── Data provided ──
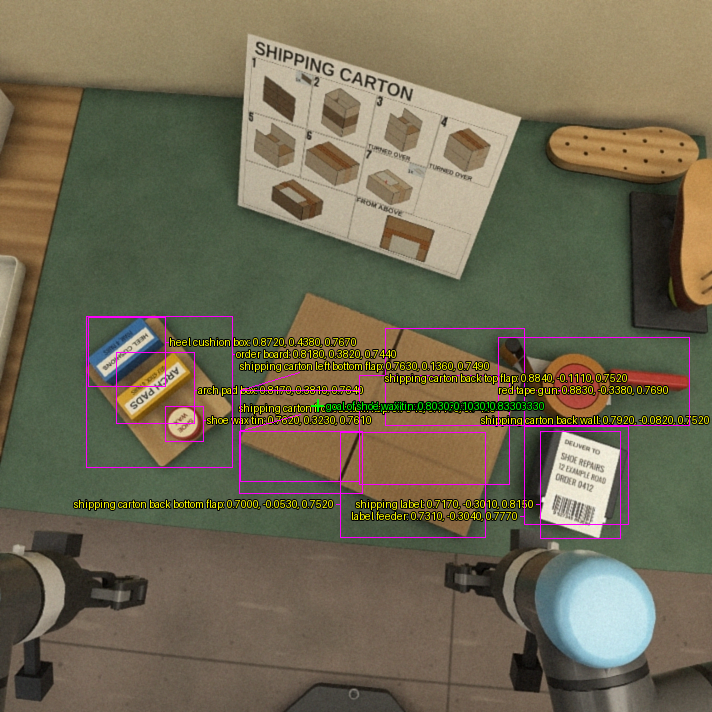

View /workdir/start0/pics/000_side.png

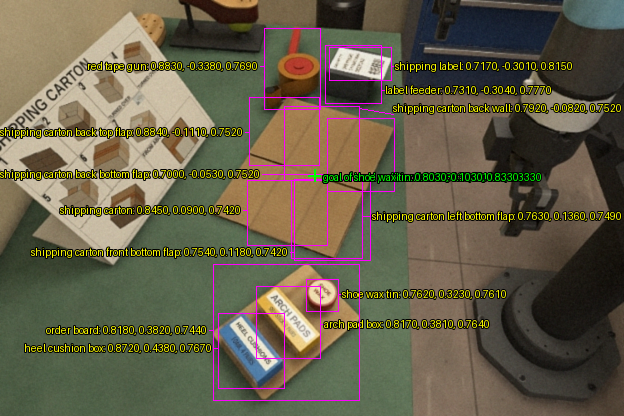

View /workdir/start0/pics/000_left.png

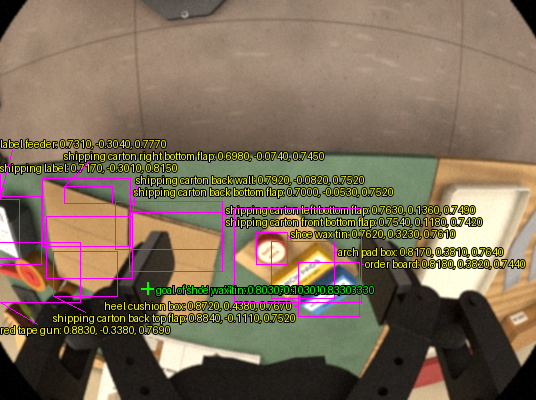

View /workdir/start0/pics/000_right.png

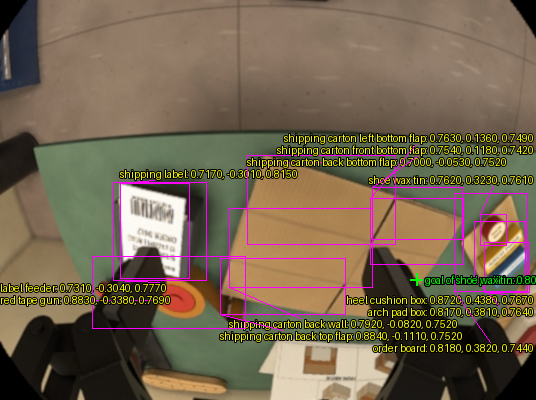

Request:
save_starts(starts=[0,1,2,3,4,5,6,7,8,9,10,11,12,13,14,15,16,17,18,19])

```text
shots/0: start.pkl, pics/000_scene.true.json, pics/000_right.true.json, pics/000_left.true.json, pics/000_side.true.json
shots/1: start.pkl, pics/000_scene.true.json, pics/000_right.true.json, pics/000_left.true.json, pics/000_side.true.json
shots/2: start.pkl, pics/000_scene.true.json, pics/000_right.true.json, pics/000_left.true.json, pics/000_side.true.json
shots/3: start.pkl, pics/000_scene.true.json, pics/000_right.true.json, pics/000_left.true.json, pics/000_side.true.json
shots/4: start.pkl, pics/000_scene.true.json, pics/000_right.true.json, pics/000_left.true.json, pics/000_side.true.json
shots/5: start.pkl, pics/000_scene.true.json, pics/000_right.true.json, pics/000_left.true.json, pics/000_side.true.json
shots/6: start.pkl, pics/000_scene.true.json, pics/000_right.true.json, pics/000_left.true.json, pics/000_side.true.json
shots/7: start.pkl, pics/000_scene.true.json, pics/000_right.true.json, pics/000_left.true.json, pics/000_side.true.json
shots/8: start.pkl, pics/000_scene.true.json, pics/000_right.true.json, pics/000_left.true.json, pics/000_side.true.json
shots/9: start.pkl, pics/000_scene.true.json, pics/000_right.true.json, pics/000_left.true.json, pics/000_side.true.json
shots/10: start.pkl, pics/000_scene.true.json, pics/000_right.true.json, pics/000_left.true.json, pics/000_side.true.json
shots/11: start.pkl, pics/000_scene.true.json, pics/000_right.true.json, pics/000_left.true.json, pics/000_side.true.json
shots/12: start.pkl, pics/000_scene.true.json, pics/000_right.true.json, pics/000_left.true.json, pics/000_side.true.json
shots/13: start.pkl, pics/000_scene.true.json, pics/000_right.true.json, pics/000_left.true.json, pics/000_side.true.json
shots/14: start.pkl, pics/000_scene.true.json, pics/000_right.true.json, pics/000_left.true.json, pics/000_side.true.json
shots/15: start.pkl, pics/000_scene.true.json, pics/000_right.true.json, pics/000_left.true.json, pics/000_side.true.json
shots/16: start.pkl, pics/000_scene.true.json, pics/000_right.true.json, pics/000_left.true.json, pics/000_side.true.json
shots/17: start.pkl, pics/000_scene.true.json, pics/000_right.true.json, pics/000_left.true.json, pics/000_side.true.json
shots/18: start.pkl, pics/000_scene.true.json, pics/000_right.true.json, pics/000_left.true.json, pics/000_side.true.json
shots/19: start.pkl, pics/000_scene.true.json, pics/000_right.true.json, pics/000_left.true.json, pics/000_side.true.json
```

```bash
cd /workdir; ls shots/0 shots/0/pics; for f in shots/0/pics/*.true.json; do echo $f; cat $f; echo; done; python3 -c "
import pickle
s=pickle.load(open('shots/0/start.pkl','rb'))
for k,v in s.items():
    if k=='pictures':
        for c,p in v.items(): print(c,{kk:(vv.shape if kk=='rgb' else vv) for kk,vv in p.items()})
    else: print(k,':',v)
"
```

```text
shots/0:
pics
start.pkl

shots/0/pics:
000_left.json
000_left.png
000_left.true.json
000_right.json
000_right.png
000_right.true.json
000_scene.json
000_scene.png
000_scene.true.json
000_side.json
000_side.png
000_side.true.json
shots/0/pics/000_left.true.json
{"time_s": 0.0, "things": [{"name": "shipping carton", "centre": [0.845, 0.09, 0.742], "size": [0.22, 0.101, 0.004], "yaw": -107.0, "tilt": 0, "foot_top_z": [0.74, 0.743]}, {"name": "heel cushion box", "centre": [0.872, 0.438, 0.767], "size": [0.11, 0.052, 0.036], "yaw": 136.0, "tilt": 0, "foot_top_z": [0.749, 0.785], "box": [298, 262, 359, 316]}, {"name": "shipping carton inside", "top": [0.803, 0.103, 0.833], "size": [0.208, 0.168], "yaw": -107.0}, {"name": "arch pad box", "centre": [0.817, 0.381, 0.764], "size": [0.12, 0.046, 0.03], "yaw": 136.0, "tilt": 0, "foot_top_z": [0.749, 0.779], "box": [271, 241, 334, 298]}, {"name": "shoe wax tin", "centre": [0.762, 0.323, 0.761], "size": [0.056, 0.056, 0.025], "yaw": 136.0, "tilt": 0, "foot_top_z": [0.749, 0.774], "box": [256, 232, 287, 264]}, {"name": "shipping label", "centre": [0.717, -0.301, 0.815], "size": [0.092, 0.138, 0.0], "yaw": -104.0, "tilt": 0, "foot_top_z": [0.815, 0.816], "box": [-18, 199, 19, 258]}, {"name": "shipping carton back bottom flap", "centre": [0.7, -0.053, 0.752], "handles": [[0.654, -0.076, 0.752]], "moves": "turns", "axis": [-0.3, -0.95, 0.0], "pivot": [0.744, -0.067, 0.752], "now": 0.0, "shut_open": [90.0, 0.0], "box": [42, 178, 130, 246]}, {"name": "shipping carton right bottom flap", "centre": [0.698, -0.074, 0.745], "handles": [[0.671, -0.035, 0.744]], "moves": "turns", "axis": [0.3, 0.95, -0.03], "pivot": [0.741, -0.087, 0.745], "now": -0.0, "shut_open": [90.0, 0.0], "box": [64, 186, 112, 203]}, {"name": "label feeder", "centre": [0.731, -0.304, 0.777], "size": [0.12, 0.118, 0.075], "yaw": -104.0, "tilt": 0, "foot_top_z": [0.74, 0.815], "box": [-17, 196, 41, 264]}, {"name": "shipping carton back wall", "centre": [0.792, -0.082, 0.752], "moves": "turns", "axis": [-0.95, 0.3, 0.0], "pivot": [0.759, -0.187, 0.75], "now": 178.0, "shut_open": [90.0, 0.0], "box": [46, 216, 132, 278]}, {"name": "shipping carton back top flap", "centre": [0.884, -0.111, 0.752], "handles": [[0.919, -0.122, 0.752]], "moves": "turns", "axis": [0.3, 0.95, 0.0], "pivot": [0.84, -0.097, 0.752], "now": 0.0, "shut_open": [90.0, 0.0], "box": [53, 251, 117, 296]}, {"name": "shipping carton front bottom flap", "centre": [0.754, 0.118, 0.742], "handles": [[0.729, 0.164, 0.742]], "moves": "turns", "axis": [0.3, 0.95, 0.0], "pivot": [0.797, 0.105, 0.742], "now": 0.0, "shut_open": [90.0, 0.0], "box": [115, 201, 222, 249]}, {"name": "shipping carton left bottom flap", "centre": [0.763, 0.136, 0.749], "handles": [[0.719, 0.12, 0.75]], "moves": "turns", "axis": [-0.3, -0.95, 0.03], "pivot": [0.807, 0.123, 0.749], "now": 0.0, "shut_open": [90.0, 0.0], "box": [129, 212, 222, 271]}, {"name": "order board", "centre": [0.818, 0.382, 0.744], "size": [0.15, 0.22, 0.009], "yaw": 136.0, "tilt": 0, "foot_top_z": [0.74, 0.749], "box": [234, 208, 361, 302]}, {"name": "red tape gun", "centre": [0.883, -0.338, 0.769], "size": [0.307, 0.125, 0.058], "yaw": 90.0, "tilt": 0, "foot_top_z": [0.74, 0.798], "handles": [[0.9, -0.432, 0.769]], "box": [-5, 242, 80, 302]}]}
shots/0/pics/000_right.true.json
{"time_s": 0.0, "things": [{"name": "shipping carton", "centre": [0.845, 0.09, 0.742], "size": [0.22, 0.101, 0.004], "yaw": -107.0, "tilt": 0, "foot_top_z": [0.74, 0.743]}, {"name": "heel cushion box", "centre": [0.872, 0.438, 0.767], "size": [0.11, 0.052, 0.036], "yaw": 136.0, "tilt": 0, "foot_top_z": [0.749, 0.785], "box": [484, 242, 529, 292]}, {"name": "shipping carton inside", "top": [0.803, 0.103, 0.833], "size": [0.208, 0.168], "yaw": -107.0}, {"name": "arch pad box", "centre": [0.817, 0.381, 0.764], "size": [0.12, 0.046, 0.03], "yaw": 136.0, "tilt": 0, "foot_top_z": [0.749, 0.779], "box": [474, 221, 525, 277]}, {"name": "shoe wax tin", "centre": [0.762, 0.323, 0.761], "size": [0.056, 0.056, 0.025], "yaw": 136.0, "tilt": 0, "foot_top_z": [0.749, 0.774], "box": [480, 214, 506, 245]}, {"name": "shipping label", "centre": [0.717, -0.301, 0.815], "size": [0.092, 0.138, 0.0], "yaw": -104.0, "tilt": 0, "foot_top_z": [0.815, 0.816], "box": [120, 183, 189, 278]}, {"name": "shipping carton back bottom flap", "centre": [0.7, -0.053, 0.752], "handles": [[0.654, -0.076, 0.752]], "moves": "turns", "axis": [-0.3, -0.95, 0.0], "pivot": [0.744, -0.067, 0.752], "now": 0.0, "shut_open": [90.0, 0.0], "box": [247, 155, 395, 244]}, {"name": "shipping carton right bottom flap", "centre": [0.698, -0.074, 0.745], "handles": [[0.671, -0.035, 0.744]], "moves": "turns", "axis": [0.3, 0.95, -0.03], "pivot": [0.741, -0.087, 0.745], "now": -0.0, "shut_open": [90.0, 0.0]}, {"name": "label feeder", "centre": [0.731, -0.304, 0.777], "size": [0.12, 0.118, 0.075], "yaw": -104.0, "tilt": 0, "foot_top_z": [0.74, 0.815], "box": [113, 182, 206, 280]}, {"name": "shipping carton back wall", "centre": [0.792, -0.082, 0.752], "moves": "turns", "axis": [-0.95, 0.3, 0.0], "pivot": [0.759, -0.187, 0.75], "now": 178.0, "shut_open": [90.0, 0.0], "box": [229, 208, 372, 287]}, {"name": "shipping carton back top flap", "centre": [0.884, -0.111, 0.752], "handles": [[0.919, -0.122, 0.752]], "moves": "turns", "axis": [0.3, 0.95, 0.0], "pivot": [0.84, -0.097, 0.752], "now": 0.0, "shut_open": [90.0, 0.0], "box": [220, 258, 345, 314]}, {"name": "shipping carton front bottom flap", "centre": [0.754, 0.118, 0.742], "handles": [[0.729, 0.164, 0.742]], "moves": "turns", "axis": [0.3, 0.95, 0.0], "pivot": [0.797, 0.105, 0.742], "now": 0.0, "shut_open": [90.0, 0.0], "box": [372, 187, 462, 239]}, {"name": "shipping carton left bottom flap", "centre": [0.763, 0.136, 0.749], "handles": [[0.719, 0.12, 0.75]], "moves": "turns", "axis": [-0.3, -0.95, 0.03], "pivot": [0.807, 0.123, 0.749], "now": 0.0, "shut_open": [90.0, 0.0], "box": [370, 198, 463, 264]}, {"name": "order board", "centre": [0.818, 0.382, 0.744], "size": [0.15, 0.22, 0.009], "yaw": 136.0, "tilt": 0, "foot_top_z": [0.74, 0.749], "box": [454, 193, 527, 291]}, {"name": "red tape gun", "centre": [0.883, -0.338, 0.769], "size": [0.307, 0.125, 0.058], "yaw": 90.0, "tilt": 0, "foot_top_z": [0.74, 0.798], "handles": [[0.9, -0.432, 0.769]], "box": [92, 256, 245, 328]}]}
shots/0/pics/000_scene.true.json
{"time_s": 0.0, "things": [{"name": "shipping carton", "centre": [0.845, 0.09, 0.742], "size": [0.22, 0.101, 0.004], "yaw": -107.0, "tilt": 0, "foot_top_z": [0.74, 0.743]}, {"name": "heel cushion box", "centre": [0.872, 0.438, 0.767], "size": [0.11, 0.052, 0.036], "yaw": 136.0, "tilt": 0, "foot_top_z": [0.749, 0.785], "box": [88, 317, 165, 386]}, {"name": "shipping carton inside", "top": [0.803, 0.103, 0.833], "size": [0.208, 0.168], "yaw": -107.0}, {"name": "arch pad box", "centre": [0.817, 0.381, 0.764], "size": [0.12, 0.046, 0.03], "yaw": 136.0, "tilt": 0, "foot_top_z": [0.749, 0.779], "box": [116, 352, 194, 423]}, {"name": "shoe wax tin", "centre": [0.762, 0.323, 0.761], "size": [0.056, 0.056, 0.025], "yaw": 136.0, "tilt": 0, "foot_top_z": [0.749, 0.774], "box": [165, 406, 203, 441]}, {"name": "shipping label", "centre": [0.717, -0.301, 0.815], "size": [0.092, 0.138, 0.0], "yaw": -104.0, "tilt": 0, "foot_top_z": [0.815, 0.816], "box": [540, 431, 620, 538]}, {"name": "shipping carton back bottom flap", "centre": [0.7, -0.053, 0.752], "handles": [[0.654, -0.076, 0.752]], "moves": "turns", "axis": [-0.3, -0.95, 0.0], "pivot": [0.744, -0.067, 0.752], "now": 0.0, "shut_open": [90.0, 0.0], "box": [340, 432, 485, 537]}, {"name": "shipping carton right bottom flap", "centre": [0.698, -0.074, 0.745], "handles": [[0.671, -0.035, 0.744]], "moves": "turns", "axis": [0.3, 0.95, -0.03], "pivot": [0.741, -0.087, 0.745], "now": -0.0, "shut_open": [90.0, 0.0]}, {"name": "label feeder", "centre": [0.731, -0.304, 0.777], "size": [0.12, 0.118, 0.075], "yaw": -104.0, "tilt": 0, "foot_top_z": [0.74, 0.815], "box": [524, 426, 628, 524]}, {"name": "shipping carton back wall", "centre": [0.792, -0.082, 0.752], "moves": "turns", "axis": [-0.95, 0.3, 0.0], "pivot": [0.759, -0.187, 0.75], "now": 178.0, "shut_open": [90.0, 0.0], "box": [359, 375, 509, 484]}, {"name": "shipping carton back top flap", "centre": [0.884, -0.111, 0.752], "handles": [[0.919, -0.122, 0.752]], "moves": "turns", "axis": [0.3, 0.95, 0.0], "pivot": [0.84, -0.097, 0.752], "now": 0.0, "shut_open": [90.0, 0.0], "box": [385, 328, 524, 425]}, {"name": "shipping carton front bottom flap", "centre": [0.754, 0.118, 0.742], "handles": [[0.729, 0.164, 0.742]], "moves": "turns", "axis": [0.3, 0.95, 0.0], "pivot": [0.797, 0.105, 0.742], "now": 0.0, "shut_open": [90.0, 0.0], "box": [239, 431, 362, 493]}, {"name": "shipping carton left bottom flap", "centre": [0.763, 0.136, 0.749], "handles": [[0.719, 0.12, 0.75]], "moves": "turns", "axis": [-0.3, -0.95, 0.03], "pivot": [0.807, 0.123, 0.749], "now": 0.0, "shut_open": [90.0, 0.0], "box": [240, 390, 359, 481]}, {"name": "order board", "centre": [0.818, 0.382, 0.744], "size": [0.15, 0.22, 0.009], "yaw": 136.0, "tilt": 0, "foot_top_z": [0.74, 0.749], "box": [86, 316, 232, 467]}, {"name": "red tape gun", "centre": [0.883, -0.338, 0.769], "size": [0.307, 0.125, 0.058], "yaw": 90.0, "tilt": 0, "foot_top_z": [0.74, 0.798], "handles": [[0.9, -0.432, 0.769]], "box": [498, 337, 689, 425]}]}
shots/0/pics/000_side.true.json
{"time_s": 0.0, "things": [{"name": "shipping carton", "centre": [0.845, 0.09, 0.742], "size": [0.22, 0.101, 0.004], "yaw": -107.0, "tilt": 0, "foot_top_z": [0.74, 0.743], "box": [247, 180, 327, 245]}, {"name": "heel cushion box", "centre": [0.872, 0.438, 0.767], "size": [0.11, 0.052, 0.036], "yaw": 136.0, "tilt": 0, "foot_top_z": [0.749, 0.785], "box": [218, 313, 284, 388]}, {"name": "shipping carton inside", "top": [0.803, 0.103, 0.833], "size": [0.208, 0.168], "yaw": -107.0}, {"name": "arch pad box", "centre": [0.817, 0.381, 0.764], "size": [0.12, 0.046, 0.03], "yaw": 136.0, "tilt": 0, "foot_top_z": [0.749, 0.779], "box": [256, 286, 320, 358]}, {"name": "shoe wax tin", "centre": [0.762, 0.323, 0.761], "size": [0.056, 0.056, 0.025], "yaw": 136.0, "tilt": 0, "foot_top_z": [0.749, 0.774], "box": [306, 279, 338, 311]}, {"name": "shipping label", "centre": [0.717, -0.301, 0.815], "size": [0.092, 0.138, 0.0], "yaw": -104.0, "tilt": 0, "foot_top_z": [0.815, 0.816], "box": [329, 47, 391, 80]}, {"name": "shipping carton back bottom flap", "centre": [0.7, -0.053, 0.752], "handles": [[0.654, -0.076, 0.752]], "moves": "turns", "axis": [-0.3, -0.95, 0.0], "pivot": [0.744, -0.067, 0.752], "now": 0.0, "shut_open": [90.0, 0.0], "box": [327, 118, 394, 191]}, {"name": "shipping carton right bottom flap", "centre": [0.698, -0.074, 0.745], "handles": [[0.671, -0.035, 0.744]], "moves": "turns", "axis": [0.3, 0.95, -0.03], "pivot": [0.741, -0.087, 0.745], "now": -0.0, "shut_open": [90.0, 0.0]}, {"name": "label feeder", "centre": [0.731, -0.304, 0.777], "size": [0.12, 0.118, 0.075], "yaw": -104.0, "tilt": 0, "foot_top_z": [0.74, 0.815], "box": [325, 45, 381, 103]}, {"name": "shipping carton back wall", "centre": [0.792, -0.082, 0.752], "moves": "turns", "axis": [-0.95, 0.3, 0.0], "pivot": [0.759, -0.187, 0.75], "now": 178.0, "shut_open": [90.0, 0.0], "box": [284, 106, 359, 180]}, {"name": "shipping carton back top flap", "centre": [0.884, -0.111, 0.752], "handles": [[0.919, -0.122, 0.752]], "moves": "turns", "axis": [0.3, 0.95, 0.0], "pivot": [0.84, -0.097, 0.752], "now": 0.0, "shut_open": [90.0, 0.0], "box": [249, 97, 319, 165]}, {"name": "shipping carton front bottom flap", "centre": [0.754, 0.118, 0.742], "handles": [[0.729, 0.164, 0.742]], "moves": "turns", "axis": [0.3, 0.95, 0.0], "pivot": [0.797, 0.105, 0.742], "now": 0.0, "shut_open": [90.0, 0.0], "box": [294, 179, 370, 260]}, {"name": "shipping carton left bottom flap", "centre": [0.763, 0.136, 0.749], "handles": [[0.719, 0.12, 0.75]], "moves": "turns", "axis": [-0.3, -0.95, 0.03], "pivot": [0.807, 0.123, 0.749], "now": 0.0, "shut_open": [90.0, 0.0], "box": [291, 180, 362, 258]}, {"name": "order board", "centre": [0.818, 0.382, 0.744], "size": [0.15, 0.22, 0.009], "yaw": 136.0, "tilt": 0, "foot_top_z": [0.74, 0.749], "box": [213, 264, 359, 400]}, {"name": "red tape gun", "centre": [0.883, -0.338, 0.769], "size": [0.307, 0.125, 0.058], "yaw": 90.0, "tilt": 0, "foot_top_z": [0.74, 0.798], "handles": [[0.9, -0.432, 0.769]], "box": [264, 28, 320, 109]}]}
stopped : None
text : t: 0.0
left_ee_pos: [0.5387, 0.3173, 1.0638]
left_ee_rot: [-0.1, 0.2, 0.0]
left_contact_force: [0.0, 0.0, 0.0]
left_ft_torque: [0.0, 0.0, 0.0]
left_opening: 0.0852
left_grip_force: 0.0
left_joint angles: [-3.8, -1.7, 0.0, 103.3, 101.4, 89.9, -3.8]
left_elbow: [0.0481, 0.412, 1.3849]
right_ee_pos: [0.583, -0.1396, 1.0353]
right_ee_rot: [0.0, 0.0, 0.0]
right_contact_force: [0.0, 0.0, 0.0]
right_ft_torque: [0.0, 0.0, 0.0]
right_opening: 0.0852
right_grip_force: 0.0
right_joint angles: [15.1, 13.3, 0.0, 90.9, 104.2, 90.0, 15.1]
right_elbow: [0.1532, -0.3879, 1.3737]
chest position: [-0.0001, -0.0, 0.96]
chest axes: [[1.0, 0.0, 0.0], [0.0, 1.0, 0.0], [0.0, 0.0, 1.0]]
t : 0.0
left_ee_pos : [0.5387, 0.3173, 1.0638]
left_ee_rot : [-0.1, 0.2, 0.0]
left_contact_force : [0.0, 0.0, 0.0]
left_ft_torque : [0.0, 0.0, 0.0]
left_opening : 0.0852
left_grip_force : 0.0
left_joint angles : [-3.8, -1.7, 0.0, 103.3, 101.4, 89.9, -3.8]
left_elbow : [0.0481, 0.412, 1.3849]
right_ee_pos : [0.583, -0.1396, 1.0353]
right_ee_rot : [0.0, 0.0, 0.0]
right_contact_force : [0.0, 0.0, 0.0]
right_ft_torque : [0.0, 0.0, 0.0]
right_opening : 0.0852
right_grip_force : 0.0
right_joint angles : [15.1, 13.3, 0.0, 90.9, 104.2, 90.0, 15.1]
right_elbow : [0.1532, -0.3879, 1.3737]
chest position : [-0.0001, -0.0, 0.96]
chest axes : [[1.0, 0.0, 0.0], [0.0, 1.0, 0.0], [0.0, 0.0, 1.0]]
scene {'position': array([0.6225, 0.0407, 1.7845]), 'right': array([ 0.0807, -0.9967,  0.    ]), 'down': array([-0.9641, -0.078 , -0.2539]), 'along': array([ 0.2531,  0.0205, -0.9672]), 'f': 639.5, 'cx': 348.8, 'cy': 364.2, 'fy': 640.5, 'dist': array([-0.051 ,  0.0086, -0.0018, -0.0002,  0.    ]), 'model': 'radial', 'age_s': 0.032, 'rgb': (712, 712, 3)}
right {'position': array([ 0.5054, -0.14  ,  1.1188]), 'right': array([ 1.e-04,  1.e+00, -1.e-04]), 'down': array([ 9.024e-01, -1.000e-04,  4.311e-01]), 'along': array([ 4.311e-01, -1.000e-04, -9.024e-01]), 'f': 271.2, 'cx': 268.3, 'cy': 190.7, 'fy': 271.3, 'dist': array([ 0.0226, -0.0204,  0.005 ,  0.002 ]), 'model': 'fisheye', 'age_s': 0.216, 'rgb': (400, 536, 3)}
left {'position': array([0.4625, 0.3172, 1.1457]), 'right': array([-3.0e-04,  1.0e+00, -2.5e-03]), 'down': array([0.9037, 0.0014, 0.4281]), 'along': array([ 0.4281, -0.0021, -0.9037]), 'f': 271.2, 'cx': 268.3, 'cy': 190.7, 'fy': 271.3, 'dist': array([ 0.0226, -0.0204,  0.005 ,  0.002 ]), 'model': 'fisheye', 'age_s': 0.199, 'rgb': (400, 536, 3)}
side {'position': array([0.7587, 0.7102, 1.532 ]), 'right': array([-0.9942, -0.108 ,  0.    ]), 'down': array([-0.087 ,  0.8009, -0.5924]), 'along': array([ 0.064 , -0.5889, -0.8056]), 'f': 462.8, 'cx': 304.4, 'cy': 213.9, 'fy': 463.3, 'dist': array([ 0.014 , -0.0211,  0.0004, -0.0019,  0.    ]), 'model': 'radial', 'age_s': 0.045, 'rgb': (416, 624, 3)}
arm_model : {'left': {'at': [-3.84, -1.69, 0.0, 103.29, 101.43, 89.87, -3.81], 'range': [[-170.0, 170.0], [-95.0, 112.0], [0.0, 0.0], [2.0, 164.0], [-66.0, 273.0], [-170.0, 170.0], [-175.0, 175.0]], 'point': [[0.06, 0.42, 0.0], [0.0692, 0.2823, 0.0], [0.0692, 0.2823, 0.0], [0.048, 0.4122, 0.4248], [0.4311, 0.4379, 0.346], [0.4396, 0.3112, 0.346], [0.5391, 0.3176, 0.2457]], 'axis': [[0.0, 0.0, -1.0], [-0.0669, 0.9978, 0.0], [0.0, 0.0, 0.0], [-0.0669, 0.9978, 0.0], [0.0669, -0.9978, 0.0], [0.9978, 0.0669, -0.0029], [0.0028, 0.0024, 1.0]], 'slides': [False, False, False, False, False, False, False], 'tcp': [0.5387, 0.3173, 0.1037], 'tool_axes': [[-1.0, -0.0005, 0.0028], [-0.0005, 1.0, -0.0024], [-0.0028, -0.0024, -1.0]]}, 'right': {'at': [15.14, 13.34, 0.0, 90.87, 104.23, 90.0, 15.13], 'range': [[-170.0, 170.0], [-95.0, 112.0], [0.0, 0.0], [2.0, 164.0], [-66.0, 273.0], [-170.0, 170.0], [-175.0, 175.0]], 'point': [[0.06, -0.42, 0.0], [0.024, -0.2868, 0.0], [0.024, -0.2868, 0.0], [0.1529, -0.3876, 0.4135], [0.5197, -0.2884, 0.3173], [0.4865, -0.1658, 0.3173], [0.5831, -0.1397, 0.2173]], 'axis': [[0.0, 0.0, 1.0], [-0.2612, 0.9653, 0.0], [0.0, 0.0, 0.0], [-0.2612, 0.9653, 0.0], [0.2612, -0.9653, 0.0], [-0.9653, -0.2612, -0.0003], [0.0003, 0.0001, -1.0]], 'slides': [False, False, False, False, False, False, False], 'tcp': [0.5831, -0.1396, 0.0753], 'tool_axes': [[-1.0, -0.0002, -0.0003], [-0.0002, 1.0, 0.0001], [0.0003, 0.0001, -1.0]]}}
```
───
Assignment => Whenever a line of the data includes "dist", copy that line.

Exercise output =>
scene {'position': array([0.6225, 0.0407, 1.7845]), 'right': array([ 0.0807, -0.9967,  0.    ]), 'down': array([-0.9641, -0.078 , -0.2539]), 'along': array([ 0.2531,  0.0205, -0.9672]), 'f': 639.5, 'cx': 348.8, 'cy': 364.2, 'fy': 640.5, 'dist': array([-0.051 ,  0.0086, -0.0018, -0.0002,  0.    ]), 'model': 'radial', 'age_s': 0.032, 'rgb': (712, 712, 3)}
right {'position': array([ 0.5054, -0.14  ,  1.1188]), 'right': array([ 1.e-04,  1.e+00, -1.e-04]), 'down': array([ 9.024e-01, -1.000e-04,  4.311e-01]), 'along': array([ 4.311e-01, -1.000e-04, -9.024e-01]), 'f': 271.2, 'cx': 268.3, 'cy': 190.7, 'fy': 271.3, 'dist': array([ 0.0226, -0.0204,  0.005 ,  0.002 ]), 'model': 'fisheye', 'age_s': 0.216, 'rgb': (400, 536, 3)}
left {'position': array([0.4625, 0.3172, 1.1457]), 'right': array([-3.0e-04,  1.0e+00, -2.5e-03]), 'down': array([0.9037, 0.0014, 0.4281]), 'along': array([ 0.4281, -0.0021, -0.9037]), 'f': 271.2, 'cx': 268.3, 'cy': 190.7, 'fy': 271.3, 'dist': array([ 0.0226, -0.0204,  0.005 ,  0.002 ]), 'model': 'fisheye', 'age_s': 0.199, 'rgb': (400, 536, 3)}
side {'position': array([0.7587, 0.7102, 1.532 ]), 'right': array([-0.9942, -0.108 ,  0.    ]), 'down': array([-0.087 ,  0.8009, -0.5924]), 'along': array([ 0.064 , -0.5889, -0.8056]), 'f': 462.8, 'cx': 304.4, 'cy': 213.9, 'fy': 463.3, 'dist': array([ 0.014 , -0.0211,  0.0004, -0.0019,  0.    ]), 'model': 'radial', 'age_s': 0.045, 'rgb': (416, 624, 3)}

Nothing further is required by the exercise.